Real-Time Voxelisation
Added 2025-07-14 23:49:42 +0000 UTCSince audio raytracing is performed against voxels, I need a way to convert the 3D terrain, meshes and shapes in your games to voxels.
I had this working for my Raytraced Audio video:


This worked great, but it was slow. Each frame I was removing all the voxels, then converting each triangle in each model to voxels. The performance didn't matter since I wasn't rendering the video in real time, but for your games it needs to be faster.
My approach interpolated between each of the 3 positions in the triangle, placing voxels evenly throughout.
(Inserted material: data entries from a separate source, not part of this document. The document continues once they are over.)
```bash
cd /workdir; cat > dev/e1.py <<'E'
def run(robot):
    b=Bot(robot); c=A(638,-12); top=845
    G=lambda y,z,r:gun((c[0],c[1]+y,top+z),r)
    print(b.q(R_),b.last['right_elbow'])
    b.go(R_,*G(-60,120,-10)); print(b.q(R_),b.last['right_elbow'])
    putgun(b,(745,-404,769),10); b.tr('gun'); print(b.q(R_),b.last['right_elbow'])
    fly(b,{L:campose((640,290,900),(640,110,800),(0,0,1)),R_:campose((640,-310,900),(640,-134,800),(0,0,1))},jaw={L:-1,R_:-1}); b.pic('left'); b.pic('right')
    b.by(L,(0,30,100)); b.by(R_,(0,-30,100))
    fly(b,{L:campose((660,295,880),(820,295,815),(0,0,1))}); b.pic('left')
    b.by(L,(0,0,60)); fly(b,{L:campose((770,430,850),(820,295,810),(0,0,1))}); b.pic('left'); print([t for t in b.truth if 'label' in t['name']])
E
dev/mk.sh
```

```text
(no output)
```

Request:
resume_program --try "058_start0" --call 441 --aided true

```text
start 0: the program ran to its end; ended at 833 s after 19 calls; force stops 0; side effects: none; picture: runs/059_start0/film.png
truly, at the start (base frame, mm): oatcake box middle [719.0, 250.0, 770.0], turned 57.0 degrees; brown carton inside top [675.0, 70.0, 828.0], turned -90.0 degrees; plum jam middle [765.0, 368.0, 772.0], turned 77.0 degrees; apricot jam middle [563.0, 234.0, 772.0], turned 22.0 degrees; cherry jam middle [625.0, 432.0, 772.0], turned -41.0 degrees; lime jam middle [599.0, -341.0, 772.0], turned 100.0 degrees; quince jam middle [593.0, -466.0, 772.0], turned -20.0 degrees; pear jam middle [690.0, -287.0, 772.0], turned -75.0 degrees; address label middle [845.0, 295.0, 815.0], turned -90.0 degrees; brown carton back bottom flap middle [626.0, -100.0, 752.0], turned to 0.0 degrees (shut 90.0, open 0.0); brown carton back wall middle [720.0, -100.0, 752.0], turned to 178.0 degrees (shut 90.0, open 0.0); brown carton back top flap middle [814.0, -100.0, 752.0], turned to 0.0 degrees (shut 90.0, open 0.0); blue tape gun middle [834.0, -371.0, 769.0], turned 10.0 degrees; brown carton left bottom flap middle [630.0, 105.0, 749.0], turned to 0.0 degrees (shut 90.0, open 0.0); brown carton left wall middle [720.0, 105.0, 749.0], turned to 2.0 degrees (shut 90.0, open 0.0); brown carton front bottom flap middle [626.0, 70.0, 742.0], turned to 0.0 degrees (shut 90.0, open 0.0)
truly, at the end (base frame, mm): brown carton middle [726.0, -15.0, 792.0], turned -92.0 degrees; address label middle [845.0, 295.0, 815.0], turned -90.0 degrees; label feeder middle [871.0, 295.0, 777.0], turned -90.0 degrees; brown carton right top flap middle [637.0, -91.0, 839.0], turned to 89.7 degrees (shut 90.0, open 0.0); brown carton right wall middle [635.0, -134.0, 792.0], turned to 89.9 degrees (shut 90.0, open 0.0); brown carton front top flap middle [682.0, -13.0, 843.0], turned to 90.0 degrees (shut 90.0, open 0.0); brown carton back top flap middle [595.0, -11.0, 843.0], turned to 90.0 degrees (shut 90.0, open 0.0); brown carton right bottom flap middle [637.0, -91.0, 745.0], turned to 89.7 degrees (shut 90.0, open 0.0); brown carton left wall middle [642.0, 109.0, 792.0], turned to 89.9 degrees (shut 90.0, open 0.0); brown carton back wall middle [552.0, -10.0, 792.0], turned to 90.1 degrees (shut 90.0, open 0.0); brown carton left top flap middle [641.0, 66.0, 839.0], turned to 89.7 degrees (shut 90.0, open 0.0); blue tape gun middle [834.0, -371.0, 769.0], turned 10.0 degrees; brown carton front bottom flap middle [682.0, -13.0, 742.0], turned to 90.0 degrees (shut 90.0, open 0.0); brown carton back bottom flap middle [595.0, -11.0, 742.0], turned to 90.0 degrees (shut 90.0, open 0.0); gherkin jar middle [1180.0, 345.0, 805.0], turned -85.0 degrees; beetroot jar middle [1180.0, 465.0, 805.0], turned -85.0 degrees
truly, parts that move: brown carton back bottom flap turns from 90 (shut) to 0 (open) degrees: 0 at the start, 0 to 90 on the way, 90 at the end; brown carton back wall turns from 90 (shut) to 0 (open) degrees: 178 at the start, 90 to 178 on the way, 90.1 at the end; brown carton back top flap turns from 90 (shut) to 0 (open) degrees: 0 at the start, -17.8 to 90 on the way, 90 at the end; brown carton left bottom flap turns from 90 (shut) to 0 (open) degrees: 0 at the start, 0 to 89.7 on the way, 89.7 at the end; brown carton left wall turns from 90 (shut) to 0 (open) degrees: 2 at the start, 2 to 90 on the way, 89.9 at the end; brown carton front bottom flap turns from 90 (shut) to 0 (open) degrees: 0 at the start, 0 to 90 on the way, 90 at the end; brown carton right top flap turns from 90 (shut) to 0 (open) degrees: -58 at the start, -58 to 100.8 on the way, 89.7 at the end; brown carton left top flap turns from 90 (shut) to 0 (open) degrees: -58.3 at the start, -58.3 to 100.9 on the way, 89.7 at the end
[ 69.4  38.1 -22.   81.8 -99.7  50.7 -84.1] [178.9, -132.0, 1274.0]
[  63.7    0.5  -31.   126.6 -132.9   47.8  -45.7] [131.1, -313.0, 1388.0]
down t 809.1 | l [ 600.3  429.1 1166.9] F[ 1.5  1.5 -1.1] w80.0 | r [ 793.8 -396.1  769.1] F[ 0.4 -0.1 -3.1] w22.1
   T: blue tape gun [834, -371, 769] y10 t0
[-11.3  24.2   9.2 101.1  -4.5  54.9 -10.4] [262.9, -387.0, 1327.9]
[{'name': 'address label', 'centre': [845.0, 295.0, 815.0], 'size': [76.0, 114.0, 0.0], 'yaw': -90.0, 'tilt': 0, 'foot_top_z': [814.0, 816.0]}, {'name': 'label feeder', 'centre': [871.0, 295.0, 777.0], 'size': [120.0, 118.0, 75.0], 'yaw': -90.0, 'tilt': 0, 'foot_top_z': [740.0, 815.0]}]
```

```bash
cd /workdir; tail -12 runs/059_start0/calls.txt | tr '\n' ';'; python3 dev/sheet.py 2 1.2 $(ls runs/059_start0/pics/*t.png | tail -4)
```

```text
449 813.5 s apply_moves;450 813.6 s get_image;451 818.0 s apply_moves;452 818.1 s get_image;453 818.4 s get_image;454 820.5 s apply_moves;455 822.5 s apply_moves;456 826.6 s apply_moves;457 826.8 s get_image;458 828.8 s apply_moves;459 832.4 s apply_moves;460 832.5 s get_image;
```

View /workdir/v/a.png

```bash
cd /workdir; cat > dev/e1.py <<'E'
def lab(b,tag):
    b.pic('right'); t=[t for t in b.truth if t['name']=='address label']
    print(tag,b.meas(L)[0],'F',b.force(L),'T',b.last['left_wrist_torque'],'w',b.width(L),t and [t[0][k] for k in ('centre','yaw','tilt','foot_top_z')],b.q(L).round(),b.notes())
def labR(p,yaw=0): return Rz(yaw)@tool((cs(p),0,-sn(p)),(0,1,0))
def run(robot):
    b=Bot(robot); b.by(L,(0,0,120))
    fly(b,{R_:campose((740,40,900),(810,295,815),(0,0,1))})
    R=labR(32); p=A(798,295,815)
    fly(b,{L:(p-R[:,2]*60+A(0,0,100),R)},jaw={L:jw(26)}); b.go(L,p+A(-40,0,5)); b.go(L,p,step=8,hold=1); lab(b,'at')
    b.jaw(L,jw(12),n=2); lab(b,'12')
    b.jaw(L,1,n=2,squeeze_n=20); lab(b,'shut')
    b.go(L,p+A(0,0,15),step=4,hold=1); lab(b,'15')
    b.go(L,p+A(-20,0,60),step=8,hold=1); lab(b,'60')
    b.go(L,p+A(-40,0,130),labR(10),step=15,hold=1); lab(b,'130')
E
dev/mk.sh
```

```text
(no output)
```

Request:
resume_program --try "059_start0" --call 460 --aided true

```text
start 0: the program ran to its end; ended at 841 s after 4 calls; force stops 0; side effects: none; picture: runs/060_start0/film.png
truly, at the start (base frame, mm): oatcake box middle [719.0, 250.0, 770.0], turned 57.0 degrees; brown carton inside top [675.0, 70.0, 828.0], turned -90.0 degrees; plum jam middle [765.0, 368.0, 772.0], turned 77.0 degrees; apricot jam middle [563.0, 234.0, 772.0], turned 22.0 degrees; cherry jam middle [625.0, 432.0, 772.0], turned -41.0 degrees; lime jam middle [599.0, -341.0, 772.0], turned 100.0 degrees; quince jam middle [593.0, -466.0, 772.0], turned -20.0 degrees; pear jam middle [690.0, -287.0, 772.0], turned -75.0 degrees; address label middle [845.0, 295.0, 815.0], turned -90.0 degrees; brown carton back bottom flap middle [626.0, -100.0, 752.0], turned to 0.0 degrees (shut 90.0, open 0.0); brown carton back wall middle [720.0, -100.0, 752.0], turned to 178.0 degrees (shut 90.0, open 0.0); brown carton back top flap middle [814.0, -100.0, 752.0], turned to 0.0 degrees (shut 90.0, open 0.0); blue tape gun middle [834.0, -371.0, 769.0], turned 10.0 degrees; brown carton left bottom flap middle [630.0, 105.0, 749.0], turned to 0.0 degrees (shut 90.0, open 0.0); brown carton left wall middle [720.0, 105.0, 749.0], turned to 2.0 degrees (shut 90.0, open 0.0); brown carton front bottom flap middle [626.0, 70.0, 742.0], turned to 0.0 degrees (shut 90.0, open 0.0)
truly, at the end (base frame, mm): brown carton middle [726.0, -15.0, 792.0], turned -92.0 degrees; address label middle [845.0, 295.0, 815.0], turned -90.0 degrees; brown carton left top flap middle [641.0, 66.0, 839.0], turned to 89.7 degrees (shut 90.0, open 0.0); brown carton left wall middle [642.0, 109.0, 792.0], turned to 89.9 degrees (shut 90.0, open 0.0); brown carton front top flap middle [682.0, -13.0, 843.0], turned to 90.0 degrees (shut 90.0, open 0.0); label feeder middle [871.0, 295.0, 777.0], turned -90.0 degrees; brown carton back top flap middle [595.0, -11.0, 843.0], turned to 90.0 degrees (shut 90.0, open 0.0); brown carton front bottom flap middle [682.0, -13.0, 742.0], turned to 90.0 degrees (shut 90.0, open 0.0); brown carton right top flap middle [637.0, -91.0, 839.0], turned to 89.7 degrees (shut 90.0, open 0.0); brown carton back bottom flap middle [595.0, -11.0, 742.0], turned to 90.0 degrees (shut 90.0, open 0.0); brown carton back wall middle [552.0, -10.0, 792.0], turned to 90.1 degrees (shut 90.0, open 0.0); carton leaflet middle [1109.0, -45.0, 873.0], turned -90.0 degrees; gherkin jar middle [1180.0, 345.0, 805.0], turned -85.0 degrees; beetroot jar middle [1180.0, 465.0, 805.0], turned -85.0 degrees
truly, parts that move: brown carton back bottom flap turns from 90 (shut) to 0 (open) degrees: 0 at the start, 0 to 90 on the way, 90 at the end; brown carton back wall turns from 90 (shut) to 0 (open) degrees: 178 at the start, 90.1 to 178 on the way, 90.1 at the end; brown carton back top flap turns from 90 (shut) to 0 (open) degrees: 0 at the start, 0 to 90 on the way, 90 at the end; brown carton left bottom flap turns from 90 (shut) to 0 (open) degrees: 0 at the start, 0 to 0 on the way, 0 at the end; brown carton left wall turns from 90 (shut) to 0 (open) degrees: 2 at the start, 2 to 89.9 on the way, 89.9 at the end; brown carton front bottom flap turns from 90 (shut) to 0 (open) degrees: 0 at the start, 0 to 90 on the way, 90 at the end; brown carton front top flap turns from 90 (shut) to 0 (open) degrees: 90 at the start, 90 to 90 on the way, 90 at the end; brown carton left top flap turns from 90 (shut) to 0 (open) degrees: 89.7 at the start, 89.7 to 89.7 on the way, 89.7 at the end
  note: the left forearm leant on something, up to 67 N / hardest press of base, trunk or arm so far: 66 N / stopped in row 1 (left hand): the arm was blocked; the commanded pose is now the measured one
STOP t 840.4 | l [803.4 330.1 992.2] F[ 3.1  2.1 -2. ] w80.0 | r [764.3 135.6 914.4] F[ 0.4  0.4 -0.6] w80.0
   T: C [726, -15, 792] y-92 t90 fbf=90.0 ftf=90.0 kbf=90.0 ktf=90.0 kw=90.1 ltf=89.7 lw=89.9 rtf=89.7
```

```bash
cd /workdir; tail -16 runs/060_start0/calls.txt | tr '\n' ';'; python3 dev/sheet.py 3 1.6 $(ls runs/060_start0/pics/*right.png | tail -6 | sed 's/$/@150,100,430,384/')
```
This worked, but it was overkill and placed a lot of voxels on top of each other.

Approach 2
The 2nd approach involved using a 2D triangle rasteriser, with some tweaks to make it work with voxels. I followed Jason Tsorlini's tutorial on triangle rasterisation, using edge functions to place voxels within a 2D triangle, then pushing them into the 3rd axis using edge weights.
However I didn't fully understand the math and my implementation had a few bugs. There were missing voxels in thin triangles:

And in some cases it completely broke:

But in most cases it did produce some nice looking triangles:

The performance wasn't great as it was running the edge function on every voxel in the mesh, which involved many float multiplications and additions.
Approach 3
My next idea was to use my voxel raymarcher to create a triangle. First I would raymarch from point A to point B in the triangle, adding voxels at each step of the way:

Then I would cast another ray to point C, from each voxel in the line:

This is very fast to run, and the triangles it produced were chunky, but had no gaps:

I used this approach to voxelise each triangle in this 3D headphones model. Apart from some unrelated meshing issues, it worked great!

Rotation
The next task was to be able to rotate a 3D model and update its voxels in real time. The challenge here is that the old voxels need to be removed, or else the model leaves a trail of voxels, like the old Windows trail bug:


Battlefield 4 is one of my favourite games. I was surprised when I found this image!
To solve this, I'd keep a list of pointers to all the voxels that the model wrote to. When the model moves/rotates, I'd remove all the old voxels, and then re-voxelise the model. This worked great:

However it gets more complicated when multiple models overlap.
Overlap
If we have two 3D models overlapping each other, the process is to:
Voxelise model A
Voxelise model B
Model B won't overwrite the voxels that model A placed, so if model A moves away, we're left with empty voxels. It looked like a bite was taken out of model B.
So when a model moves/rotates, we need to check which other models it overlapped with, and re-voxelise them.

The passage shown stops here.